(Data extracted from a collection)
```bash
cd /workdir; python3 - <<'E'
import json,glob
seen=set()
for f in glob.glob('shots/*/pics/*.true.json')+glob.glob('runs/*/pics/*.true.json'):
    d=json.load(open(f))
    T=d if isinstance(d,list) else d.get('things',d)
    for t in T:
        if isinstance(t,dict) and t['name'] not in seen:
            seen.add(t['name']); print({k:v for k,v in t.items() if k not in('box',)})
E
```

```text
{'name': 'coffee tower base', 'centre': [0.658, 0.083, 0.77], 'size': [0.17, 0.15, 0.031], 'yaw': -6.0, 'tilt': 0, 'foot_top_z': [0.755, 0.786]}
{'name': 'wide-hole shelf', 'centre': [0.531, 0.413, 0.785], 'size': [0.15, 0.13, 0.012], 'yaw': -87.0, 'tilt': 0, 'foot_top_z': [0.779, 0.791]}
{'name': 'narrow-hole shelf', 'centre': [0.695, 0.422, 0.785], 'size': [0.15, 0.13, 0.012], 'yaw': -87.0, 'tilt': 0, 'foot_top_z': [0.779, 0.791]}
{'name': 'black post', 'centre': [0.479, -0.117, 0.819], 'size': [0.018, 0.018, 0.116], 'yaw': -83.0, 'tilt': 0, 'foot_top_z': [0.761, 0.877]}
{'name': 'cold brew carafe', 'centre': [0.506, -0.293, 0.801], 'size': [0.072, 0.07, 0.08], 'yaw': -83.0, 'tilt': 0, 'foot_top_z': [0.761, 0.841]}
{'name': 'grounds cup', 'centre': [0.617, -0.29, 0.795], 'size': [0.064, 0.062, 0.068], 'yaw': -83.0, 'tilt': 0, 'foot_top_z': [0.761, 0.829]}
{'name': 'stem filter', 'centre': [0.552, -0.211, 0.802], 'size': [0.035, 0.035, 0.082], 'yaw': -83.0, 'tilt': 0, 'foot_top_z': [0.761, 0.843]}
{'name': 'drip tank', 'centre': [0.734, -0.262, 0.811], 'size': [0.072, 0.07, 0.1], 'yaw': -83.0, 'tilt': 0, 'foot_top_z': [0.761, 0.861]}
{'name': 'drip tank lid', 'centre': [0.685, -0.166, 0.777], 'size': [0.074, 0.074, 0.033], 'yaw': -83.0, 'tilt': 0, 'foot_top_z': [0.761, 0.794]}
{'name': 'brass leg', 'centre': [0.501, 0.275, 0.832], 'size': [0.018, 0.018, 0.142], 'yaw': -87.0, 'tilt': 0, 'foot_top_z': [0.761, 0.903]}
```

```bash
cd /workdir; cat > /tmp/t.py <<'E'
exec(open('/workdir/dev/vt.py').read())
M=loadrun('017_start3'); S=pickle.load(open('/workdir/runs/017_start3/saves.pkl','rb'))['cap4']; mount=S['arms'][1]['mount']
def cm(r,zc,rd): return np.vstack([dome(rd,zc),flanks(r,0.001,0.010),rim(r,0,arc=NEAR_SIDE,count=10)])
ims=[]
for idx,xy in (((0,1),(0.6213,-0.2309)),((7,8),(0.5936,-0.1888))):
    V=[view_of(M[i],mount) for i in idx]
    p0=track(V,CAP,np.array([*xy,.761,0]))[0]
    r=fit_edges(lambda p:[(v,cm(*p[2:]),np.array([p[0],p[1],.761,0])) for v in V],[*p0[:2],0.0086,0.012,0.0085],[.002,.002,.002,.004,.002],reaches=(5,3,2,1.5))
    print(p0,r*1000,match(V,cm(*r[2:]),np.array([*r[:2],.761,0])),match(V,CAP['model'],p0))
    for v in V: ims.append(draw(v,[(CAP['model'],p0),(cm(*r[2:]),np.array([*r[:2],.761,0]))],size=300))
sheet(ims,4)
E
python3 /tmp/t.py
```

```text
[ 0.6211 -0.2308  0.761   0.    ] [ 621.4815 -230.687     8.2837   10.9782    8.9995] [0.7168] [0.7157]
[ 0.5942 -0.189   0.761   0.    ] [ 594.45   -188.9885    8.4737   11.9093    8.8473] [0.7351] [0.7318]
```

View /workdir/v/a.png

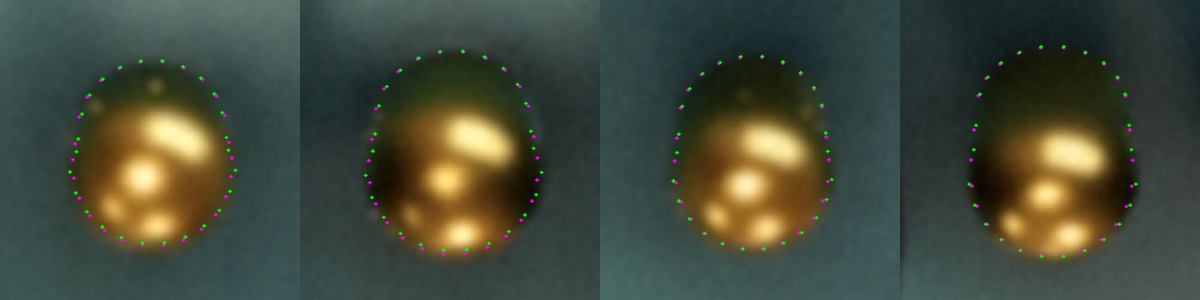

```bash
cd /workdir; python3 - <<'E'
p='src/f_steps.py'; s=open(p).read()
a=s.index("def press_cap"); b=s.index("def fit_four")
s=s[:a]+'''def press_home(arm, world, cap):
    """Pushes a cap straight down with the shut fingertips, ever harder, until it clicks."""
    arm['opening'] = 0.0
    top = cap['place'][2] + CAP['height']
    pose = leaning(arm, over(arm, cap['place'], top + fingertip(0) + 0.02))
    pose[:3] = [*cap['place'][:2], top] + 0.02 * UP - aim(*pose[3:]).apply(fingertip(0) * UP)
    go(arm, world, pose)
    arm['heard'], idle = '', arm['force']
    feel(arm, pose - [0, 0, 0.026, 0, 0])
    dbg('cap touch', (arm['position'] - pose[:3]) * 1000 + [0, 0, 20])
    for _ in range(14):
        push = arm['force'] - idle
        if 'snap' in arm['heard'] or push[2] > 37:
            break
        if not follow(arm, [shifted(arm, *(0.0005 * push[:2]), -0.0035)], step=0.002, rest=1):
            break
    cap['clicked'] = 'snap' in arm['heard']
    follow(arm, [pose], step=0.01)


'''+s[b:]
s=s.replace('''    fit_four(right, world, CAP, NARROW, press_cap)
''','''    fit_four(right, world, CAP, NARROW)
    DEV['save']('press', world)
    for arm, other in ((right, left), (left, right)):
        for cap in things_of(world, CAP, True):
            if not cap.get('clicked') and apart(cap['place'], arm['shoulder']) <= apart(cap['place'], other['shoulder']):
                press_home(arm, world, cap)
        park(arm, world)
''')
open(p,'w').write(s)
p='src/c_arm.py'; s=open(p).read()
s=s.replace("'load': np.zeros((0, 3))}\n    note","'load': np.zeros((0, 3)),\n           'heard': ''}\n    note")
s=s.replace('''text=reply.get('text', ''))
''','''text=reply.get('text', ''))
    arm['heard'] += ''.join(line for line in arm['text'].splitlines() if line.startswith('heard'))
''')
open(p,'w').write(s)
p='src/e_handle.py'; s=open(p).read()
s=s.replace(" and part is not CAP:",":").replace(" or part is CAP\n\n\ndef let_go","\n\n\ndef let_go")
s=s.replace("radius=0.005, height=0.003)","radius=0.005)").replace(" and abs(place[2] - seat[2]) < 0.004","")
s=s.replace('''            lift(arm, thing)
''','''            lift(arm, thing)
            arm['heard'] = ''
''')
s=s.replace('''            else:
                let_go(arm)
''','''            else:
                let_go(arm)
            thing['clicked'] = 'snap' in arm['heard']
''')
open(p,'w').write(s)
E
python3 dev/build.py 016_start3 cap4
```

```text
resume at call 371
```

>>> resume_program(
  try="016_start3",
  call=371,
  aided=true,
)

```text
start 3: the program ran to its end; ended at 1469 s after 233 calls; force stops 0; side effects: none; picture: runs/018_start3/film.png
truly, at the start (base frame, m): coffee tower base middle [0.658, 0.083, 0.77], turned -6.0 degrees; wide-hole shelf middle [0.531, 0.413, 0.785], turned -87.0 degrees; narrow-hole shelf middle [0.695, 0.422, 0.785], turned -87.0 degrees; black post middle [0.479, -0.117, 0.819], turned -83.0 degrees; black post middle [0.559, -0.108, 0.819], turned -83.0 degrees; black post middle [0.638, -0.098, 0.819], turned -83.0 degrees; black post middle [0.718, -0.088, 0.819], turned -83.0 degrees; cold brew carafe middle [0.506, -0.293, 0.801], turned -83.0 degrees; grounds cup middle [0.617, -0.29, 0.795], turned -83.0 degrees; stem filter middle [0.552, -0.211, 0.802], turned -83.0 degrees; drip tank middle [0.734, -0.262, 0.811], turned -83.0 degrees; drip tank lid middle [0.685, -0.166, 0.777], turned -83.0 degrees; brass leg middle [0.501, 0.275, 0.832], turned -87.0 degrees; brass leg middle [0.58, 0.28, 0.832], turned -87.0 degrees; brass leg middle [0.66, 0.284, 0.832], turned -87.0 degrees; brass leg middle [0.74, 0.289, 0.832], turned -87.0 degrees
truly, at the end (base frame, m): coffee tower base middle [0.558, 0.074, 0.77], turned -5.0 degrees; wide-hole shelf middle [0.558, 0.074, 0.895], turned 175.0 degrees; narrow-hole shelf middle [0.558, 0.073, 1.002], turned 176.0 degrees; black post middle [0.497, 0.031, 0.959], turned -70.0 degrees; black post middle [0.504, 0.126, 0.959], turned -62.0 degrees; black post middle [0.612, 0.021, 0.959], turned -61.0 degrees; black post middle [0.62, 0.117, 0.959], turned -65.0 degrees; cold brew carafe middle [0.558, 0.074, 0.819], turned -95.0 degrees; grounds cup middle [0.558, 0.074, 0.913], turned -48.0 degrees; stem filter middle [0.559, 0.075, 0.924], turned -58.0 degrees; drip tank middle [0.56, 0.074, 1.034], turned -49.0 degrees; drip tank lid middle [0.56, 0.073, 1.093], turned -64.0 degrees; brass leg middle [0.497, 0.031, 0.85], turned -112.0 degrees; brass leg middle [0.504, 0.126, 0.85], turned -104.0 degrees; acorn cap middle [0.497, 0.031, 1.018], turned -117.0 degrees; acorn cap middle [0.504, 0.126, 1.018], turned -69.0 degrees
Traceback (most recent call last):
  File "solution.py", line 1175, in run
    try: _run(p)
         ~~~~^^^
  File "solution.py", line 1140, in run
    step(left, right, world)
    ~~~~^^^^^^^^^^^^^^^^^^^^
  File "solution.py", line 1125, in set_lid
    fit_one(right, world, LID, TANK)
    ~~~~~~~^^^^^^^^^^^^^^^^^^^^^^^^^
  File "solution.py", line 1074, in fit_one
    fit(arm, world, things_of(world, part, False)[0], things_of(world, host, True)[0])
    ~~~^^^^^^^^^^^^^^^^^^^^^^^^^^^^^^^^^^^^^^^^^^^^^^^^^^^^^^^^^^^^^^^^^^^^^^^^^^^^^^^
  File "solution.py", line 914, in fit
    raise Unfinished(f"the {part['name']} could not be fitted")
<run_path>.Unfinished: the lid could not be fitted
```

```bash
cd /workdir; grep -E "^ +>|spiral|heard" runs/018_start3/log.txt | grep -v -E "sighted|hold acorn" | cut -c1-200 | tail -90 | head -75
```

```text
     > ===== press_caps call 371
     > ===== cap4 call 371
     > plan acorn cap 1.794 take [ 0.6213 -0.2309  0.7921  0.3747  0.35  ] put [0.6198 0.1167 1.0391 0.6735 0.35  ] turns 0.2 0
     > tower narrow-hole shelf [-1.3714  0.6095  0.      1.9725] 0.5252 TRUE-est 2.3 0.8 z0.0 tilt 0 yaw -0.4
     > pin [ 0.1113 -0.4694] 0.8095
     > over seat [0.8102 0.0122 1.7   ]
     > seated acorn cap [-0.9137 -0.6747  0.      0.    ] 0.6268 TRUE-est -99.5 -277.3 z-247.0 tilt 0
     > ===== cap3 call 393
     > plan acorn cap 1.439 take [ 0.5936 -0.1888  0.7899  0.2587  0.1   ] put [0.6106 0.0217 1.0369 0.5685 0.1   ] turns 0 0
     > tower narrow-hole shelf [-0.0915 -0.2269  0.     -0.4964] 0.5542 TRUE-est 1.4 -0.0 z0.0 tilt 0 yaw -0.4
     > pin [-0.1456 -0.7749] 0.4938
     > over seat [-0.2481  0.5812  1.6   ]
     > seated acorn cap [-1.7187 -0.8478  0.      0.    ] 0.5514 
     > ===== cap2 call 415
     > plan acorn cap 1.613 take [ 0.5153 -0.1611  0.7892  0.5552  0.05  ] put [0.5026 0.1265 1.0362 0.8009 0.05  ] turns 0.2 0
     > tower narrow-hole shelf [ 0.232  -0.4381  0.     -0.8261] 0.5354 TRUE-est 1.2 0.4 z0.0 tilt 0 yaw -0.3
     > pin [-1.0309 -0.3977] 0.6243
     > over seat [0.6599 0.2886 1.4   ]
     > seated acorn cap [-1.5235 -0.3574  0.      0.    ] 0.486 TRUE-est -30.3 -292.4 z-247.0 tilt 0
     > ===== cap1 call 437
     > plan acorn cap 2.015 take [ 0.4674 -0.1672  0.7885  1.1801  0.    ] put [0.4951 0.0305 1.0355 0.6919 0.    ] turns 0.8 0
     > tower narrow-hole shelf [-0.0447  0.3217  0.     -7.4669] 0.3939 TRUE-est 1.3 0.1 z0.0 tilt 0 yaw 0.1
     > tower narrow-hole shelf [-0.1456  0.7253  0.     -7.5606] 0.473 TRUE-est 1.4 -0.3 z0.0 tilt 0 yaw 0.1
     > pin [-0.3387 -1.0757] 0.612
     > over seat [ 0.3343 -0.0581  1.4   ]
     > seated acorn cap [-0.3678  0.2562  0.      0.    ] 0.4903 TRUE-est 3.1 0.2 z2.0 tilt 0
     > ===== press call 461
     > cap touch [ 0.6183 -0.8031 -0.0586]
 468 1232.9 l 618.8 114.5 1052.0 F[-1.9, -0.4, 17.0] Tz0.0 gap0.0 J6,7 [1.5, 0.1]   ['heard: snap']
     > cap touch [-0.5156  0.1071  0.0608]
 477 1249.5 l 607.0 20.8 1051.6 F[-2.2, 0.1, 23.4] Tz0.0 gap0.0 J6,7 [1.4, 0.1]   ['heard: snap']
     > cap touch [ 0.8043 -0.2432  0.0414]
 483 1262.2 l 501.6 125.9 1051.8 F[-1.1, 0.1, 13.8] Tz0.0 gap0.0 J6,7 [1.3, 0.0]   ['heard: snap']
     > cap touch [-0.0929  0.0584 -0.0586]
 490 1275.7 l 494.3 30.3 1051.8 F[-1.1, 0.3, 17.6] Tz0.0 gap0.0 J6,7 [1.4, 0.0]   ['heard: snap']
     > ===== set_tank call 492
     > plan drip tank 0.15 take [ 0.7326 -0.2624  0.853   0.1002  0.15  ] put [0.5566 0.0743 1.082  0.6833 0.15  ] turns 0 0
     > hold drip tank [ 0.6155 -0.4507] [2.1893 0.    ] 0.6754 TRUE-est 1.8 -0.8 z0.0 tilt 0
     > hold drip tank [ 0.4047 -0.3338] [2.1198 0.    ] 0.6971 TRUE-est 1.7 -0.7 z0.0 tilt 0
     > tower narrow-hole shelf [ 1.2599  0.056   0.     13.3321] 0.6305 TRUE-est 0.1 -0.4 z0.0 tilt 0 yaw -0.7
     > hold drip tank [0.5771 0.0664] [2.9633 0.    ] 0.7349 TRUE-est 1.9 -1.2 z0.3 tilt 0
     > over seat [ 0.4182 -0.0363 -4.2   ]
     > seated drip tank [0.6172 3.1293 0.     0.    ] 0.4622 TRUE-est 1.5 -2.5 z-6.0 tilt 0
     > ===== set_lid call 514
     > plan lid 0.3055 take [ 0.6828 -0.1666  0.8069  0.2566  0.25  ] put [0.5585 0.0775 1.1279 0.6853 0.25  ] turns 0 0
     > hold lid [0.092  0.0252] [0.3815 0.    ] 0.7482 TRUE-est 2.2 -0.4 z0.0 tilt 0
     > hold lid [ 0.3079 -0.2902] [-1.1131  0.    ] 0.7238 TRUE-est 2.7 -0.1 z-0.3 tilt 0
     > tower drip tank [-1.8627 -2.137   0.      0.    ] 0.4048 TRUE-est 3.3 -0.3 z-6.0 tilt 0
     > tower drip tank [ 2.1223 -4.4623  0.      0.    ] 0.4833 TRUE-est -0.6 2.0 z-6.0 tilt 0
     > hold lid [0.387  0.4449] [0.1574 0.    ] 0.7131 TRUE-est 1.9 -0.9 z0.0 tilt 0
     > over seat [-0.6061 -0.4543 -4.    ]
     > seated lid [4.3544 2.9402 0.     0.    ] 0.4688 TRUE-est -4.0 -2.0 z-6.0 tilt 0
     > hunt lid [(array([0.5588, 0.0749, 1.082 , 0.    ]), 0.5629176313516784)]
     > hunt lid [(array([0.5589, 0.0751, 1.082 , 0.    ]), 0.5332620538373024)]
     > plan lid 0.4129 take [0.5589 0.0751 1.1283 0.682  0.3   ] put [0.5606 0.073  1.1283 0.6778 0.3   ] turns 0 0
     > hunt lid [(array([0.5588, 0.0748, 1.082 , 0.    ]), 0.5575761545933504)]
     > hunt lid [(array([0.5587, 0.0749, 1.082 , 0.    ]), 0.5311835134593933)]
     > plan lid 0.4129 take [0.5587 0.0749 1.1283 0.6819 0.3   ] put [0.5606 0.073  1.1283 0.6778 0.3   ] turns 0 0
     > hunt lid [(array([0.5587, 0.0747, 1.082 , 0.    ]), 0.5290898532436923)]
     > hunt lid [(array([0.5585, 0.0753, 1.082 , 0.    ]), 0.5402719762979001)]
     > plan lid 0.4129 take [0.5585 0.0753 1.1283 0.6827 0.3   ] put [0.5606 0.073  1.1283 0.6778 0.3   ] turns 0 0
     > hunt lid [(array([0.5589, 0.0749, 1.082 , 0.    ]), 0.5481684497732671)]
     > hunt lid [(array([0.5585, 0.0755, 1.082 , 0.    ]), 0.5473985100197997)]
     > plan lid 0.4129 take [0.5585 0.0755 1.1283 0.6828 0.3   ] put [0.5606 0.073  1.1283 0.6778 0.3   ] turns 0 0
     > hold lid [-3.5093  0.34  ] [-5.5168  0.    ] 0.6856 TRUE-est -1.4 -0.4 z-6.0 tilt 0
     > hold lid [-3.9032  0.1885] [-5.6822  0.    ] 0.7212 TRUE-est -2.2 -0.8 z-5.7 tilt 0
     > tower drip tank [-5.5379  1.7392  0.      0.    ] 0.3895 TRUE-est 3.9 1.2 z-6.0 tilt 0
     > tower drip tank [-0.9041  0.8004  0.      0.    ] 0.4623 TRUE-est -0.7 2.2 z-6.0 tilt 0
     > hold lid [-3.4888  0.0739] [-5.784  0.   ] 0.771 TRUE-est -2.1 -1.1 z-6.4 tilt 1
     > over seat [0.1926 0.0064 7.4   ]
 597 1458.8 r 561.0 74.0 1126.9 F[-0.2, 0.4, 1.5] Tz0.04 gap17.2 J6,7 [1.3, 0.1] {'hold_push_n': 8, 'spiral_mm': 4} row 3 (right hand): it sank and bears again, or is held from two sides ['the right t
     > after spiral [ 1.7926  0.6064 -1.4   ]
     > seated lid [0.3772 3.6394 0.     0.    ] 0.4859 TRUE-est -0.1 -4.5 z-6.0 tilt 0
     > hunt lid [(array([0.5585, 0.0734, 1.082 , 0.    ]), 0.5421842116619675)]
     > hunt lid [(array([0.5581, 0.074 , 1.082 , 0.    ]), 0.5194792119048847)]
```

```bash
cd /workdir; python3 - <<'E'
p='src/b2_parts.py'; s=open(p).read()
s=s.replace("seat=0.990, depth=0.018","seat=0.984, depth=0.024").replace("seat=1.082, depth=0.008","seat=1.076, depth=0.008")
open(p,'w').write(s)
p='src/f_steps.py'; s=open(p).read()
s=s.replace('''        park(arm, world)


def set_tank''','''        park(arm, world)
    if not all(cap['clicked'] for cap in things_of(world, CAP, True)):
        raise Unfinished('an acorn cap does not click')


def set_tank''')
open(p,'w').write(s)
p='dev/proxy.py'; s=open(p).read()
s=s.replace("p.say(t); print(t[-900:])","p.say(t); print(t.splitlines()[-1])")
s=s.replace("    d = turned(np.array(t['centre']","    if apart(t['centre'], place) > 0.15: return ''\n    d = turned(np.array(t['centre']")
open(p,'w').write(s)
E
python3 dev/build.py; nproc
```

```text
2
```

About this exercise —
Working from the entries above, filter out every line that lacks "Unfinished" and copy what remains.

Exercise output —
    raise Unfinished(f"the {part['name']} could not be fitted")
<run_path>.Unfinished: the lid could not be fitted
        raise Unfinished('an acorn cap does not click')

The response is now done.